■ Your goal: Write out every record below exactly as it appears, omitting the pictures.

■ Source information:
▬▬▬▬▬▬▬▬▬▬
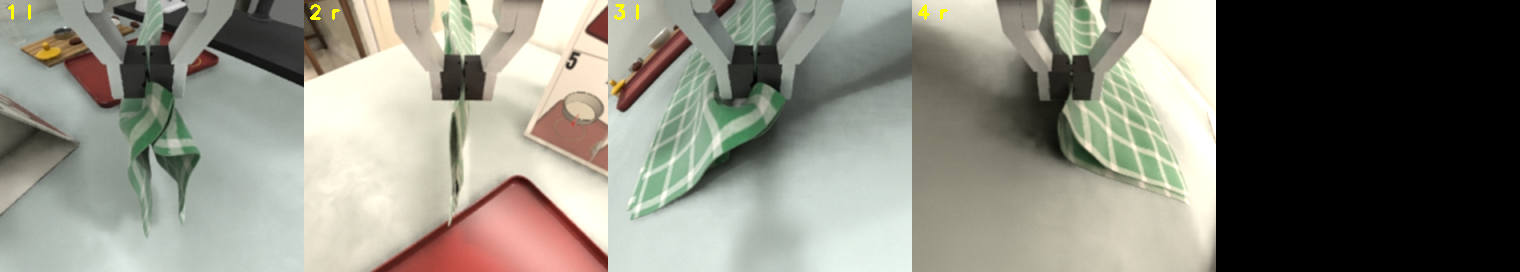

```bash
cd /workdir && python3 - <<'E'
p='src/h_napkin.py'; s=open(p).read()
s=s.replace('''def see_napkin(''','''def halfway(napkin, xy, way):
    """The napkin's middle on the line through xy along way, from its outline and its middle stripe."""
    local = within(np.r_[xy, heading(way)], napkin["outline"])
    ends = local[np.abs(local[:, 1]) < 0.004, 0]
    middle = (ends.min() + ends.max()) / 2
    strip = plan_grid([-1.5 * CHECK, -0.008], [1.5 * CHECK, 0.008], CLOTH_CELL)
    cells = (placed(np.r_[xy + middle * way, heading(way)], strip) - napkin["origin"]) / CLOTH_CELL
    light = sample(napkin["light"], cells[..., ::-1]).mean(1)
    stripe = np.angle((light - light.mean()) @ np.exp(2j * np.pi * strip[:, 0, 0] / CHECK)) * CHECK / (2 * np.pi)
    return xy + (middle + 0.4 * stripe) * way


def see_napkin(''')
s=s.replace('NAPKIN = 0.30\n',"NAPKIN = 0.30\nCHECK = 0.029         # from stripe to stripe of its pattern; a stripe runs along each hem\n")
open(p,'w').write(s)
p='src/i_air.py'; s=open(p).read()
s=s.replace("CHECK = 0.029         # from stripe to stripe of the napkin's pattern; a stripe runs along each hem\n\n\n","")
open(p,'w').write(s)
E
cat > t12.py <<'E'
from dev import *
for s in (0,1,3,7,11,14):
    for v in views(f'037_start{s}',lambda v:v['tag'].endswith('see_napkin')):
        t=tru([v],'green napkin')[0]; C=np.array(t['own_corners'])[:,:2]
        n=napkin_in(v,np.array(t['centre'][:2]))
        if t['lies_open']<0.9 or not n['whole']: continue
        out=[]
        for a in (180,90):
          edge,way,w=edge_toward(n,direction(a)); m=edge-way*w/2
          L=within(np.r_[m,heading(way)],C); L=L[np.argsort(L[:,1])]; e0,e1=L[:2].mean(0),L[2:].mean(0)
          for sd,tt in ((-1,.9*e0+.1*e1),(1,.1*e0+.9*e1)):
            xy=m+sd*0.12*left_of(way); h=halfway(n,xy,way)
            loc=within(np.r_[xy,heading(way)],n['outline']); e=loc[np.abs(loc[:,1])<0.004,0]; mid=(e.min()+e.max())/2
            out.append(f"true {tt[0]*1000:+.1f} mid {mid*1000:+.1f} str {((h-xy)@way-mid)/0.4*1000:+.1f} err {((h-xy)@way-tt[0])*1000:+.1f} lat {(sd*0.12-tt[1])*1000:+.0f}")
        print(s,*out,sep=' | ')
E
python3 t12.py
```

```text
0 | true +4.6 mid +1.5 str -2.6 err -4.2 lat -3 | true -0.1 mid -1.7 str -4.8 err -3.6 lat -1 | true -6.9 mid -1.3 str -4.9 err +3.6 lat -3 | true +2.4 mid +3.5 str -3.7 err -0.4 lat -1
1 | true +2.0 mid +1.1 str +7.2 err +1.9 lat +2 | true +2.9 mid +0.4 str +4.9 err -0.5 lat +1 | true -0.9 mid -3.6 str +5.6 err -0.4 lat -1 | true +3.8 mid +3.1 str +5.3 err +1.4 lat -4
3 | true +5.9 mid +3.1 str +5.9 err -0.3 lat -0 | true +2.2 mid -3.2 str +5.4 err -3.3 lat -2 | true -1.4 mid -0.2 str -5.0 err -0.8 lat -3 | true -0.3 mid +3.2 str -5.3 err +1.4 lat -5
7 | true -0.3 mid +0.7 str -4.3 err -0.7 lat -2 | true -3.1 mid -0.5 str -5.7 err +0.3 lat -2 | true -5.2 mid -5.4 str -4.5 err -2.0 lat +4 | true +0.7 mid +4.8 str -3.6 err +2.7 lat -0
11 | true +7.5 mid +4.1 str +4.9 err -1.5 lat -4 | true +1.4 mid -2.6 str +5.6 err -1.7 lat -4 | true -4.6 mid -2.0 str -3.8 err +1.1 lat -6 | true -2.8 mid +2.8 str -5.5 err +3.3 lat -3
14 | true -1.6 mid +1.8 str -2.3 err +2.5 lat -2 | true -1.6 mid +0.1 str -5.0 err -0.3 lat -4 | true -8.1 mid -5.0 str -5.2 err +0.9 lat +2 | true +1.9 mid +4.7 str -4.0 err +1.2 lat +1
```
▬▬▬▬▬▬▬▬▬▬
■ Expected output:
```bash
cd /workdir && python3 - <<'E'
p='src/h_napkin.py'; s=open(p).read()
s=s.replace('''def see_napkin(''','''def halfway(napkin, xy, way):
    """The napkin's middle on the line through xy along way, from its outline and its middle stripe."""
    local = within(np.r_[xy, heading(way)], napkin["outline"])
    ends = local[np.abs(local[:, 1]) < 0.004, 0]
    middle = (ends.min() + ends.max()) / 2
    strip = plan_grid([-1.5 * CHECK, -0.008], [1.5 * CHECK, 0.008], CLOTH_CELL)
    cells = (placed(np.r_[xy + middle * way, heading(way)], strip) - napkin["origin"]) / CLOTH_CELL
    light = sample(napkin["light"], cells[..., ::-1]).mean(1)
    stripe = np.angle((light - light.mean()) @ np.exp(2j * np.pi * strip[:, 0, 0] / CHECK)) * CHECK / (2 * np.pi)
    return xy + (middle + 0.4 * stripe) * way


def see_napkin(''')
s=s.replace('NAPKIN = 0.30\n',"NAPKIN = 0.30\nCHECK = 0.029         # from stripe to stripe of its pattern; a stripe runs along each hem\n")
open(p,'w').write(s)
p='src/i_air.py'; s=open(p).read()
s=s.replace("CHECK = 0.029         # from stripe to stripe of the napkin's pattern; a stripe runs along each hem\n\n\n","")
open(p,'w').write(s)
E
cat > t12.py <<'E'
from dev import *
for s in (0,1,3,7,11,14):
    for v in views(f'037_start{s}',lambda v:v['tag'].endswith('see_napkin')):
        t=tru([v],'green napkin')[0]; C=np.array(t['own_corners'])[:,:2]
        n=napkin_in(v,np.array(t['centre'][:2]))
        if t['lies_open']<0.9 or not n['whole']: continue
        out=[]
        for a in (180,90):
          edge,way,w=edge_toward(n,direction(a)); m=edge-way*w/2
          L=within(np.r_[m,heading(way)],C); L=L[np.argsort(L[:,1])]; e0,e1=L[:2].mean(0),L[2:].mean(0)
          for sd,tt in ((-1,.9*e0+.1*e1),(1,.1*e0+.9*e1)):
            xy=m+sd*0.12*left_of(way); h=halfway(n,xy,way)
            loc=within(np.r_[xy,heading(way)],n['outline']); e=loc[np.abs(loc[:,1])<0.004,0]; mid=(e.min()+e.max())/2
            out.append(f"true {tt[0]*1000:+.1f} mid {mid*1000:+.1f} str {((h-xy)@way-mid)/0.4*1000:+.1f} err {((h-xy)@way-tt[0])*1000:+.1f} lat {(sd*0.12-tt[1])*1000:+.0f}")
        print(s,*out,sep=' | ')
E
python3 t12.py
```

```text
0 | true +4.6 mid +1.5 str -2.6 err -4.2 lat -3 | true -0.1 mid -1.7 str -4.8 err -3.6 lat -1 | true -6.9 mid -1.3 str -4.9 err +3.6 lat -3 | true +2.4 mid +3.5 str -3.7 err -0.4 lat -1
1 | true +2.0 mid +1.1 str +7.2 err +1.9 lat +2 | true +2.9 mid +0.4 str +4.9 err -0.5 lat +1 | true -0.9 mid -3.6 str +5.6 err -0.4 lat -1 | true +3.8 mid +3.1 str +5.3 err +1.4 lat -4
3 | true +5.9 mid +3.1 str +5.9 err -0.3 lat -0 | true +2.2 mid -3.2 str +5.4 err -3.3 lat -2 | true -1.4 mid -0.2 str -5.0 err -0.8 lat -3 | true -0.3 mid +3.2 str -5.3 err +1.4 lat -5
7 | true -0.3 mid +0.7 str -4.3 err -0.7 lat -2 | true -3.1 mid -0.5 str -5.7 err +0.3 lat -2 | true -5.2 mid -5.4 str -4.5 err -2.0 lat +4 | true +0.7 mid +4.8 str -3.6 err +2.7 lat -0
11 | true +7.5 mid +4.1 str +4.9 err -1.5 lat -4 | true +1.4 mid -2.6 str +5.6 err -1.7 lat -4 | true -4.6 mid -2.0 str -3.8 err +1.1 lat -6 | true -2.8 mid +2.8 str -5.5 err +3.3 lat -3
14 | true -1.6 mid +1.8 str -2.3 err +2.5 lat -2 | true -1.6 mid +0.1 str -5.0 err -0.3 lat -4 | true -8.1 mid -5.0 str -5.2 err +0.9 lat +2 | true +1.9 mid +4.7 str -4.0 err +1.2 lat +1
```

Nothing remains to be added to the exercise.